Discovery as to Subsequent Repairs or Modifications

There also is a conflict of authority regarding discovery of subsequent repairs or modifications. Compare Needles v. F. W. Woolworth Co., D.C.E.D. Pa.1952, 13 F.R.D. 460 (discovery as to subsequent repairs denied) with Baker v. Procter & Gamble Co., D.C.S.D.N.Y. 1952, 17 Fed.Rules Serv. 30b.352, Case 1 (discovery in product liabilities case as to subsequent modifications of product allowed) .
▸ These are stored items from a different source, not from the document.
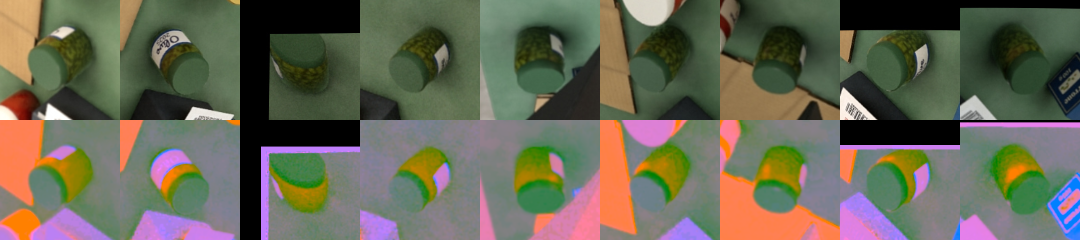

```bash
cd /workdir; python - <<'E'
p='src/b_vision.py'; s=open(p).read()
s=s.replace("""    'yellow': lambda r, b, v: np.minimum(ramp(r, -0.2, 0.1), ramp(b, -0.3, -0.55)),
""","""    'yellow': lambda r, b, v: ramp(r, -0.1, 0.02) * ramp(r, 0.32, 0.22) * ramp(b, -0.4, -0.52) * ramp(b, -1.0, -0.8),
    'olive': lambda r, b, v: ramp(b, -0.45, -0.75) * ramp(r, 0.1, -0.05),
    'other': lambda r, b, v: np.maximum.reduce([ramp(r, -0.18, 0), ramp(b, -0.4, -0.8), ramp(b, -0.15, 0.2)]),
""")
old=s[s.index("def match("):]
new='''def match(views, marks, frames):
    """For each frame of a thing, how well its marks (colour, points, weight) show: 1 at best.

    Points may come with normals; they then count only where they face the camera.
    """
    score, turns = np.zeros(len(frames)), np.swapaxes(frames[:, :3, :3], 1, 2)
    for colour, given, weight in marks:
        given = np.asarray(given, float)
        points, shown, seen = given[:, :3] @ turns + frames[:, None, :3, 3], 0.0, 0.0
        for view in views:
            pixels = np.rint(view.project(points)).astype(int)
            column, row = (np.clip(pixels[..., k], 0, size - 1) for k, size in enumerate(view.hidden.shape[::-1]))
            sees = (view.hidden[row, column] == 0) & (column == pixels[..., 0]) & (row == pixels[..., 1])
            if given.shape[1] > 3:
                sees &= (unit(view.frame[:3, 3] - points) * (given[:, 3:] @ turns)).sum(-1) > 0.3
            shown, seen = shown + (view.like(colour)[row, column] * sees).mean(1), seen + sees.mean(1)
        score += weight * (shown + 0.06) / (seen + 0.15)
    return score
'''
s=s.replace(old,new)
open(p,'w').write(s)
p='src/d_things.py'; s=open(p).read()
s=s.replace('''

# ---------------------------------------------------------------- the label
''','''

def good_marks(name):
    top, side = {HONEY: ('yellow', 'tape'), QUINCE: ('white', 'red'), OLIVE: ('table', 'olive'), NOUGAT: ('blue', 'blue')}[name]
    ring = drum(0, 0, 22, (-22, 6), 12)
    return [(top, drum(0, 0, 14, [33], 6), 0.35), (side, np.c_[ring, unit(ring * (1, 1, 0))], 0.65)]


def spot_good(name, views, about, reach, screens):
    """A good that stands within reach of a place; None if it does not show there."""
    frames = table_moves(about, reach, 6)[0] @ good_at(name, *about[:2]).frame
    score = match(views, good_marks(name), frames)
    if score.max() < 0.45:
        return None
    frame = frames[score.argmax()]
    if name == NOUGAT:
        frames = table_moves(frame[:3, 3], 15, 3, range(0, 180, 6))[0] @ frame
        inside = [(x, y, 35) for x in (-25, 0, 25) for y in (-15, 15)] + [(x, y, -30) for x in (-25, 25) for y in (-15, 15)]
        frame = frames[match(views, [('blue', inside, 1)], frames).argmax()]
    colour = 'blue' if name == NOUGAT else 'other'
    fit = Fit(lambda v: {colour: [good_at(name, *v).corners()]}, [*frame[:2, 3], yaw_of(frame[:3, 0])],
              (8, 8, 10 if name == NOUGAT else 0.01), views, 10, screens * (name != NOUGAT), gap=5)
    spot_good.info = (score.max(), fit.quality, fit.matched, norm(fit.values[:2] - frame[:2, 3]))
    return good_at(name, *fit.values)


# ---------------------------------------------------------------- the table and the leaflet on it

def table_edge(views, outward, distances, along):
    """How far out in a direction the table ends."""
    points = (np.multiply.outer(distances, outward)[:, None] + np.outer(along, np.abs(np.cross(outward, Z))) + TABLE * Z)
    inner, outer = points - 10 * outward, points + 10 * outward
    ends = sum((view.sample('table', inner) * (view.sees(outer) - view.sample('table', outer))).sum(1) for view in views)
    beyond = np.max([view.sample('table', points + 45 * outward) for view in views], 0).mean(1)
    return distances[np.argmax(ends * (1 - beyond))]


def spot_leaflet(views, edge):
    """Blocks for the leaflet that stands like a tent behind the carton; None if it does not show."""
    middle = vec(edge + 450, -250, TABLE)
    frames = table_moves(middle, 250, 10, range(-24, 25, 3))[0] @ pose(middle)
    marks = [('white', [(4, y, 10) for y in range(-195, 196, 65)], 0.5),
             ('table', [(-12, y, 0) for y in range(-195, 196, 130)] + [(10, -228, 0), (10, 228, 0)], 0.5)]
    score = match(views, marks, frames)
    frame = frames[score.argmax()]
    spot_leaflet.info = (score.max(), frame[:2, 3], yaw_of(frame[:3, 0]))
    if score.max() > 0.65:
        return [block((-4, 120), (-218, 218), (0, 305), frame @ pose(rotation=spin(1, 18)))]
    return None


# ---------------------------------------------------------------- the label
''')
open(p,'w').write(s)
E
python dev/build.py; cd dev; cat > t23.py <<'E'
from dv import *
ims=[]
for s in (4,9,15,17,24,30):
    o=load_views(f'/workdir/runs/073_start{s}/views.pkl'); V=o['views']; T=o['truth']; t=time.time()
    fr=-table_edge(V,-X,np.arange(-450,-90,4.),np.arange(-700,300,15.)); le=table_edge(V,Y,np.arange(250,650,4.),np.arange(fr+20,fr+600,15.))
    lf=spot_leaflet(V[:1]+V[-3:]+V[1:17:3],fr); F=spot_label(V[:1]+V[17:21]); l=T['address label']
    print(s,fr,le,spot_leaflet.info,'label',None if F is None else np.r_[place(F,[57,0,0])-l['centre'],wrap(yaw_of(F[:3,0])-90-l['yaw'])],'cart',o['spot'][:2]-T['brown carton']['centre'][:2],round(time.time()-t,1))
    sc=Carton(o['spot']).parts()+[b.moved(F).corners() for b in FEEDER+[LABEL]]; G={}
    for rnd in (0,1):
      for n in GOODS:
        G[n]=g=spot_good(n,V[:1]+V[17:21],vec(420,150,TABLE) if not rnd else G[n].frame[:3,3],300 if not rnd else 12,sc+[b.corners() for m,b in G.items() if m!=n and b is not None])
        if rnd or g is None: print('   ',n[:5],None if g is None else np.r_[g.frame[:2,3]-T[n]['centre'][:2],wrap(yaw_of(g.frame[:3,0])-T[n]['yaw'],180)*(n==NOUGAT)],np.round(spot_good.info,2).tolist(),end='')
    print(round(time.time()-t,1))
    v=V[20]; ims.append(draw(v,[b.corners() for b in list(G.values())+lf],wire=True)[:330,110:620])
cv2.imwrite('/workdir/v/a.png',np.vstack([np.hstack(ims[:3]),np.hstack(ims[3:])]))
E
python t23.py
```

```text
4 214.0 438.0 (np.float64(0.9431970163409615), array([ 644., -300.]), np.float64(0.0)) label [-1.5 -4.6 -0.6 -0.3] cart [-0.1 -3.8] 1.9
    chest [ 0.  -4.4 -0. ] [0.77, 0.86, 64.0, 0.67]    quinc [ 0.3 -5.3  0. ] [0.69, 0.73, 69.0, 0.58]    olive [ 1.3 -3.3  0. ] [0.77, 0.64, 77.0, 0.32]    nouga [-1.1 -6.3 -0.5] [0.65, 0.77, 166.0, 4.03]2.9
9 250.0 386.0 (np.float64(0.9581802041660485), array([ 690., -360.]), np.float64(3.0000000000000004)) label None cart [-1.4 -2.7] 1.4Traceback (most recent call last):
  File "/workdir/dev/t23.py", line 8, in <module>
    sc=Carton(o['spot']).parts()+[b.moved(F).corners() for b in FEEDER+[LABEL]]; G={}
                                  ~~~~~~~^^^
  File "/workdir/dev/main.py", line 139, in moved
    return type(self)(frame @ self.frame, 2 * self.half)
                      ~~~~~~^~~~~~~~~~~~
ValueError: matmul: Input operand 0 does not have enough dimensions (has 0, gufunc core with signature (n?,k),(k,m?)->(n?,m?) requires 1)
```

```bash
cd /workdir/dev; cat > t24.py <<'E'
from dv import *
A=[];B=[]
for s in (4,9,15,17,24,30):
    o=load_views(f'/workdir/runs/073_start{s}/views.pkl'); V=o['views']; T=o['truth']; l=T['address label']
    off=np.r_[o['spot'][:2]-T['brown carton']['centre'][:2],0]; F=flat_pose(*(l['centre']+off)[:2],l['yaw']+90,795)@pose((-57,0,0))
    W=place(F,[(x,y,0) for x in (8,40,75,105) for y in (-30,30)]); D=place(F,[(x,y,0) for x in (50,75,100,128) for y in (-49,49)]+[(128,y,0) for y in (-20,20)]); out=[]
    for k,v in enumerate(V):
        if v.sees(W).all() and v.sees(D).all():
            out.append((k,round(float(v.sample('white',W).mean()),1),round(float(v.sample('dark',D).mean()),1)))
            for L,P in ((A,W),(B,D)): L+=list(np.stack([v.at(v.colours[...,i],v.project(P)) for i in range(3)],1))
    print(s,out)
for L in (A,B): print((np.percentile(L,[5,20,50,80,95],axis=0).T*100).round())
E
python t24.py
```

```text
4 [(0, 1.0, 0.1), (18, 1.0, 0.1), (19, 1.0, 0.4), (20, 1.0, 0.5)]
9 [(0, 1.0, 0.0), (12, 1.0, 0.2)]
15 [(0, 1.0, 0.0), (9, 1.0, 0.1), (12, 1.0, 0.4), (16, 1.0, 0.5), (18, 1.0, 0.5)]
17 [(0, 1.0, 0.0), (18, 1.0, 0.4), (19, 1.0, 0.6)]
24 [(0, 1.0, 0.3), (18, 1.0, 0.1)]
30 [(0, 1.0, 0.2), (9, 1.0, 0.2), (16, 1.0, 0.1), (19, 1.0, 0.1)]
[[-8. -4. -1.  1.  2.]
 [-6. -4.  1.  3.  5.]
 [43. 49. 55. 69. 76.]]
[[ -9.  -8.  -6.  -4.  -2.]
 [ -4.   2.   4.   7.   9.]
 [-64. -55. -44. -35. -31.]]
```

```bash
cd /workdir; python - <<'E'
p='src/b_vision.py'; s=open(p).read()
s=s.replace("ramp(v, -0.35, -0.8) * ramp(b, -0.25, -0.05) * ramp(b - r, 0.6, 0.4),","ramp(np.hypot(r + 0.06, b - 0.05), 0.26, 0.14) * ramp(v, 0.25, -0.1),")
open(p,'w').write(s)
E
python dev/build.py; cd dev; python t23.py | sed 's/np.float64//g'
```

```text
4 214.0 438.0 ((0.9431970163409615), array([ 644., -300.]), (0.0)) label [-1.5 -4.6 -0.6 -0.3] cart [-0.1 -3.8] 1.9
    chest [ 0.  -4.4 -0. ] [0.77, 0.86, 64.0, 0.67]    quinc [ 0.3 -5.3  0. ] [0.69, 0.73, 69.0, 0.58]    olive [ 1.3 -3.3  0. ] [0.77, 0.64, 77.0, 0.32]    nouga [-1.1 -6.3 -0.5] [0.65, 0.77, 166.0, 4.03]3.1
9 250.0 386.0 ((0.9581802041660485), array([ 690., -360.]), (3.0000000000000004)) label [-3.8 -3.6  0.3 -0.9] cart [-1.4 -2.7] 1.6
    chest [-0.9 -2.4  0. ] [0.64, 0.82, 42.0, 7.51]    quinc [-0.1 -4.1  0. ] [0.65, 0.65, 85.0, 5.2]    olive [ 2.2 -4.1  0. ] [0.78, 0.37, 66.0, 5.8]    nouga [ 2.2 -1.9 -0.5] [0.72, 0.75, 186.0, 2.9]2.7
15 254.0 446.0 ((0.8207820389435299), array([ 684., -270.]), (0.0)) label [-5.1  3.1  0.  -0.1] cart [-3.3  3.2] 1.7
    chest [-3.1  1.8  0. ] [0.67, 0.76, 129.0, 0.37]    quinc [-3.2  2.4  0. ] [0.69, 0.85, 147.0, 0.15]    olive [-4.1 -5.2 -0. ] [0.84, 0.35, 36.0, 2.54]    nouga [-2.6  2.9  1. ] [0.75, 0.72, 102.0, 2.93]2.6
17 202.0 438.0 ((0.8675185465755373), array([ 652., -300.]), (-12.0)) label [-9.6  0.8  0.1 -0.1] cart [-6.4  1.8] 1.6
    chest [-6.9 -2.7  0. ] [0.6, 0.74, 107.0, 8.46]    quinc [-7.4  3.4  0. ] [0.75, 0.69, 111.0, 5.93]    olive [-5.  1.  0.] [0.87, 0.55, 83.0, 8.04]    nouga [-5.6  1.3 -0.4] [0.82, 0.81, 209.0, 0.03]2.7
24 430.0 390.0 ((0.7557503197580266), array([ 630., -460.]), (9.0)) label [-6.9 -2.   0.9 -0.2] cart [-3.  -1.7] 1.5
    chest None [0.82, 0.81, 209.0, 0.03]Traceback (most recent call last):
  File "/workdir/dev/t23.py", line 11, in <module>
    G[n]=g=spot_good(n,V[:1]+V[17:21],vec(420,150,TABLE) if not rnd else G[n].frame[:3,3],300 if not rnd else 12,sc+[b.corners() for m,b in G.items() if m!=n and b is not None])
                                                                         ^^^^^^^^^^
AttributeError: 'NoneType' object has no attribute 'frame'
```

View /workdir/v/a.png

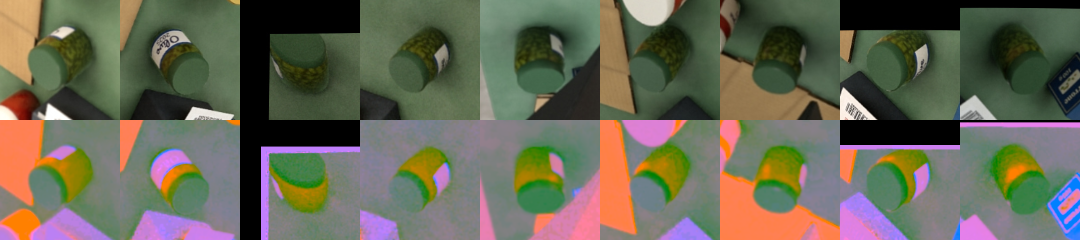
This Court holds that discovery of information regarding repairs subsequent to the accident is relevant to the subject matter of this action; indeed, under certain circumstances evidence of subsequent repairs in personal injury actions may be admissible at the trial. Aprile v. Colonial Trust Co., 1934, 118 Conn. 573, 580, 173 A. 237, 240; Vinci v. O’Neill, 1925, 103 Conn. 647, 652, 131 A. 408, 410; 2 Wigmore, Evidence, § 283 (3d ed. 1940); cf. Choctaw, Oklahoma and Gulf R. R. Co. v. McDade, 1903, 191 U.S. 64, 24 S.Ct. 24, 48 L.Ed. 96.

That information sought is within the knowledge of the inquiring party is not ground to sustain objections to interrogatories. 4 Moore’s Federal Practice, ¶1 33.13, pp. 2293-2294 (2d ed. 1950); Grand Opera Co. v. Twentieth Century-Fox Film Corp., D.C.E.D.Ill.1957, 21 F.R.D. 39; Pappas v. Loew’s Inc., D.C. M.D.Pa.1953, 13 F.R.D. 471, 474.

Accordingly, the objections to interrogatories 30 and 31 are overruled.

Defendant Good Will Grange No. 127 is ordered to answer interrogatories 26, 27, 30 and 31 within 15 days from the date of this decision.

. Counsel have agreed as to the disposition of objections to the other interrogatories propounded to Good Will Grange No. 127; likewise they have agreed with respect to the objections to the 45 interrogatories propounded to Glastonbury Grange No. 26. Sueb agreement of counsel makes it unnecessary for the Court to rule on those objections.